When the police station became smoke-free, it forced us inveterate nicotine addicts out onto the balconies or into the street in order to practice our harmful habit. We go to the small terrace on the second floor, which overlooks the courtyard. Two snow-covered terra-cotta pots with long-dead plants function as ashtrays, but there are butts lying in droves next to them, like fallen fruit next to an old fruit tree. The sky is black and starless above the city, and the cold stings your cheeks.
“That thing you said about Emma Bohman and Angelica Wennerlind,” Manfred begins, and turns to Hanne. “That they claimed to have relationships with Jesper Orre. What exactly did you mean by that?”
Hanne’s eyes look away, across the clumsy buildings and into the city. She fiddles with her notepad and says:
“I meant exactly what I said. We can’t know if they were telling the truth or lying.”
“Why would they lie about something like that?”
Hanne shrugs, squeezes out a wry smile.
“Why do people lie? Maybe to seem more exciting or interesting. Or maybe they believe it themselves.”
“Now I’m not following,” Manfred says, and lights a cigarette.
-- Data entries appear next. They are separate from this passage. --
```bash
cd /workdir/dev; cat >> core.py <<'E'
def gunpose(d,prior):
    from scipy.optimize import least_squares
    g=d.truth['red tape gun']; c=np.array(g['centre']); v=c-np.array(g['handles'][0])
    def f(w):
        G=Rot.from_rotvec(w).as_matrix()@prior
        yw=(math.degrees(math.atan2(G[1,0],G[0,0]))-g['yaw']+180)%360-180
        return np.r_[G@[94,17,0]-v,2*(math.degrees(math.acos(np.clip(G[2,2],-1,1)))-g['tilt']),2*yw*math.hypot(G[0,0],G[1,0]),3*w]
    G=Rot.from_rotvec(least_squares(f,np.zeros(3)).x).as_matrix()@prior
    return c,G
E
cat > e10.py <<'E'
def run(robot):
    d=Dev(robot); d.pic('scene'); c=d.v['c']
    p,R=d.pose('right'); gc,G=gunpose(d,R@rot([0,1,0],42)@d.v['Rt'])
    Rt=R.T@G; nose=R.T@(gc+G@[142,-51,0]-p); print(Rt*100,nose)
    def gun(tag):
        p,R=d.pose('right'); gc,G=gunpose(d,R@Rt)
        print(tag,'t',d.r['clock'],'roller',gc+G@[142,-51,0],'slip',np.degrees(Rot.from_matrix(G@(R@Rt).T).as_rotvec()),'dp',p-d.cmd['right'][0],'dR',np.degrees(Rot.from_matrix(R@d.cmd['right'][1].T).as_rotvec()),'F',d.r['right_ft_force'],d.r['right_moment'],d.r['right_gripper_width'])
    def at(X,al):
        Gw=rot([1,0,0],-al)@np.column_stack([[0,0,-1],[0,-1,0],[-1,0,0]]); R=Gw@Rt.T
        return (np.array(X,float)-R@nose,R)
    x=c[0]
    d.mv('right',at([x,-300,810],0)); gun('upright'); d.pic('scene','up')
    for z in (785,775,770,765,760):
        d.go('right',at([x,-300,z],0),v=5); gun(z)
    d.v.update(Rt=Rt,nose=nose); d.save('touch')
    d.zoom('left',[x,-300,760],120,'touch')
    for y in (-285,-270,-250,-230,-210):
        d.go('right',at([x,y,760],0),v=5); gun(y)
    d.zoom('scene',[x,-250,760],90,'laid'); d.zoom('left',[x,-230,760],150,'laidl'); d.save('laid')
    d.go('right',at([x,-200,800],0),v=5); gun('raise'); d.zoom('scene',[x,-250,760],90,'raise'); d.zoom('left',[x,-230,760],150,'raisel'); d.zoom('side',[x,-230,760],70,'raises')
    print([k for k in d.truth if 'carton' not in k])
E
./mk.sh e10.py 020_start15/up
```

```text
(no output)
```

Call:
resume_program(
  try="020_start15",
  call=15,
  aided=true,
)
“You could be suffering from a delusion. They’re not unusual among psychotic patients. There are many examples of people who believed they had a relationship with someone without ever meeting them in real life. There’s even a medical term for the phenomenon—erotomania. Often people suffering from these delusions fall headlong in love with a celebrity or
some authority figure, and sometimes they’re convinced they’ve lived together for many years. Maybe even married them and had children together.”
“A celebrity or authority figure. Like the CEO of the company you work for?” I ask.
“Exactly,” Hanne says, and meets my gaze. “And they believe that love is reciprocated, even though it’s not.”
It feels like Hanne is speaking directly to me, and something inside me breaks. Cracks like a dry branch under a boot. For a second, I wonder if I might have imagined everything that has happened over the past few days: our calls, the night at her house, the walk in the snow on Söder Mälarstrand. The palpable feeling of closeness might just be something that my brain conjured up in the absence of any other close relationships in my life, or maybe to lessen the weight of the debt I will never be able to repay.
Manfred stubs his cigarette out against the wall and looks at his watch.
“It’s a quarter after. The aunt will be here any minute. We should go back in.”
—
Lena Brogren is in her sixties and extremely overweight. She’s wearing a tentlike, floral-patterned tunic that reaches to her knees and a pair of pilled leggings. Her feet are wedged into fur boots, which look like two small dogs crowding around her legs. When she says hello to us, I’m struck by how scared she seems. Her eyes flicker between us, and she fiddles with the cigarette pack she holds in her hand.
“I guess you can’t smoke in here?” she asks.
Her voice is strangely bright and clear—she’d make a positive contribution to any choir—and contrasts sharply with her large body and haggard, shiny face.
“Sorry,” Manfred says.
The woman nods and looks at me.
“Little Emma. What has she done now?” she asks in a quiet voice, shaking her head slowly, so that her double chins start to swing.